Я сидела рядом с ним и смотрела на его руки. Ногти настолько погрызены, что напоминают полумесяцы.
— Почему вы не пошли на праздник квартала, мистер Кенфилд?
Он выбросил сигарету в кусты.
— Не праздничное настроение.
— Из-за Дотти?
В тусклом свете лампочки над крыльцом я видела, как его лицо сделалось почти безумным. Похоже было, сейчас мистер Кенфилд заорет на меня диким голосом, но затем оно разгладилось.
— Знаете, — сказала я, кладя свою ладонь поверх его, потому что та казалась такой забытой и нуждалась в капельке лосьона «Йерген». — Моя мама всегда говорит: лучше всего простить и забыть. Что было, то прошло и быльем поросло.
Он угрюмо ответил:
— Ты дочь своей матери, сомнений нет. Яблоки от яблони недалеко упали.
Мистер Кенфилд сунул руку глубоко в карман брюк и что-то оттуда вытащил. Фотография Дотти. Сразу видно, он часто смотрит на нее, потому что снимок был совсем пожеванный и серый, как и он сам. Дотти сидела на этом самом кресле, закинув руки за голову, и улыбалась во все зубы.
— Ты знаешь, кто это? — ткнул мистер Кенфилд в карточку.
Я подняла голову, чтобы вглядеться в его лицо.

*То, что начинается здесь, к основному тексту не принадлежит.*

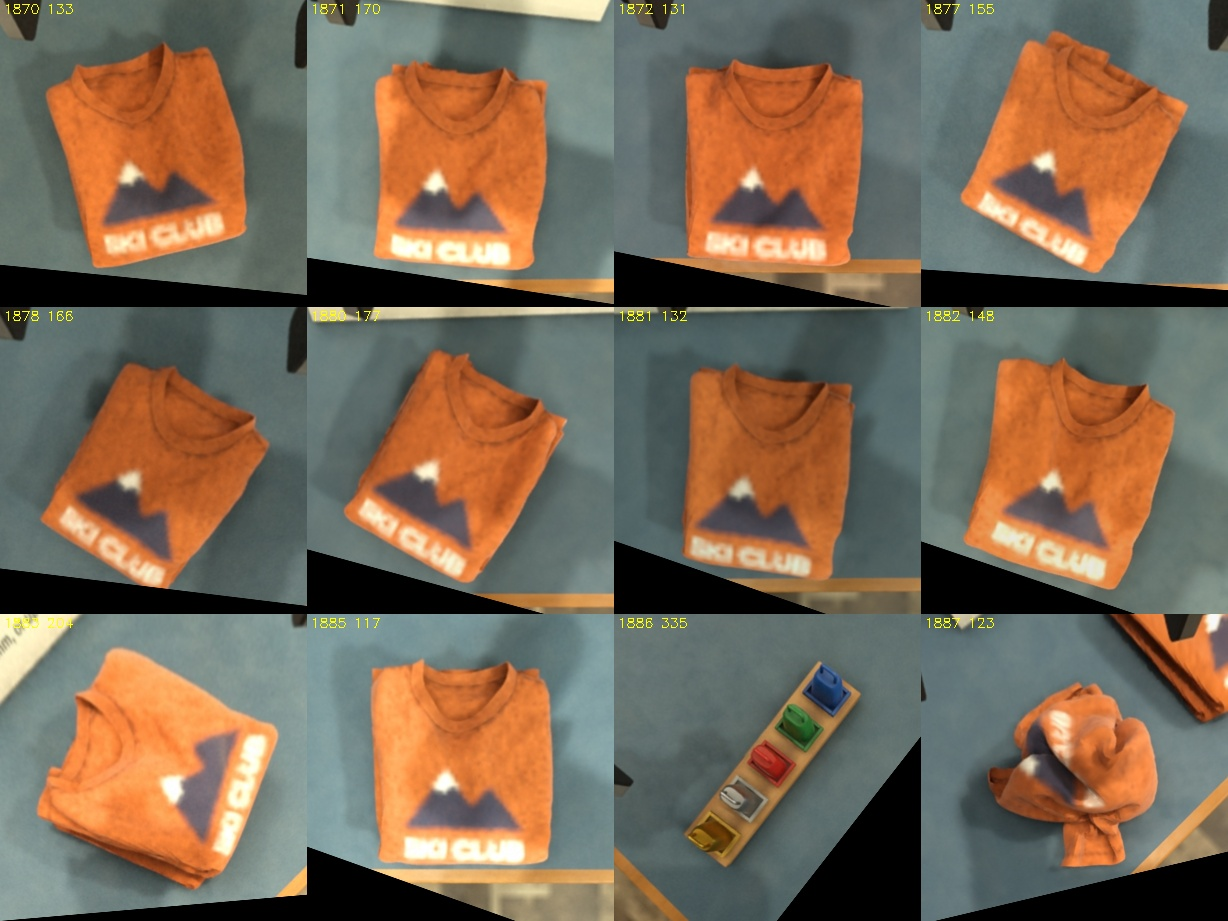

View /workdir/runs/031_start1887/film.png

Нахмуренные брови, глаза в тени.
— Да.
— Знаешь, что она сделала?
— Да.
То же, что и моя мама. Влюбилась и родила ребенка кому-то, кому не должна.
— Это смертный грех. Некоторые вещи нельзя простить и забыть.
— Вот и ошибаетесь, мистер Кенфилд. Вам надо позволить Дотти и ее малышу вернуться домой, потому что я вижу, как вы по ним скучаете. Не думаю, что Бог станет возражать.
Он прикрыл лицо обеими руками, чтобы я не увидела, но звук я узнала. Миссис Голдман ошиблась. Вовсе не миссис Кенфилд приходила каждую ночь поплакать в комнате Дотти. Это плакал ее папа.
Тогда я встала и ушла. Потому что этот звук, этот шедший из самого сердца плач, он был мне знаком. И еще я знала: ни от каких слов мистеру Кенфилду не станет легче. Ничто в мире так не терзает душу, как слезы по тем, кого нет рядом.